The Fibonacci sequence starts with the numbers 1 and 1 (or 0,1 or 1,2) and each new term is generated by adding the previous two. For example, the first ten terms of the Fibonacci sequence are 1, 1, 2, 3, 5, 8, 13, 21, 34, and 55.

At first glance, I thought the sum would grow unreasonably large, but I learned something surprising: there are only 33 Fibonacci numbers less than four million and only eleven of them are even.

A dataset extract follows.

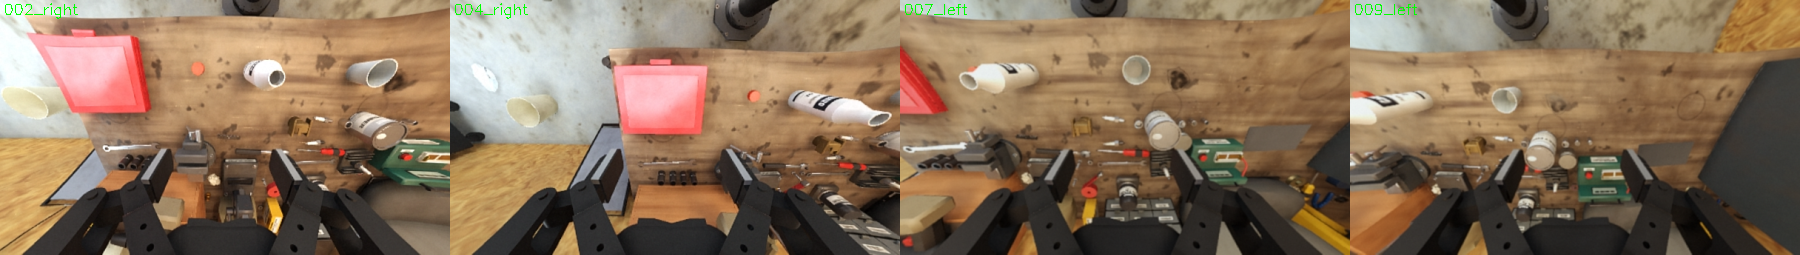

Here’s my solution in Python:

a = 1
b = 1
c = a+b
sum = 0

while c <= 4000000:
    if c%2==0:
        sum = sum + c
    a = b
    b = c
    c = a+b

print sum

The result is 4,613,732.

Notes

After completing this problem, I remembered that Python offers some cute syntax to make this easier. In my program above, note that I use a third variable c to help find the next Fibonacci number, a fairly typical pattern in most programming languages. Python lets you do the following:

a,b = 1,1
sum = 0

while b <= 4000000:
    if b%2==0:
        sum = sum + b
    a,b = b,a+b

print sum

Project Euler Problem #1

I have been eager to try Project Euler ever since I heard about it last year. The site hosts a series of mathematical problems, most of which a computer can solve quickly by brute force. Since my programming skills could use some refining, I’m going to see how far I can get.

Problem #1 states

Add all the natural numbers below one thousand that are multiples of 3 or 5.

This is a nice introductory problem as it requires the use of a loop and a conditional statement as well as the modulus operator. Here is my solution in Python.

n = 1;
sum = 0;
while n < 1000:
    if (n%3==0) or (n%5==0):
        sum = sum + n
    n = n + 1
print sum

For the curious, the “answer” is 233,168.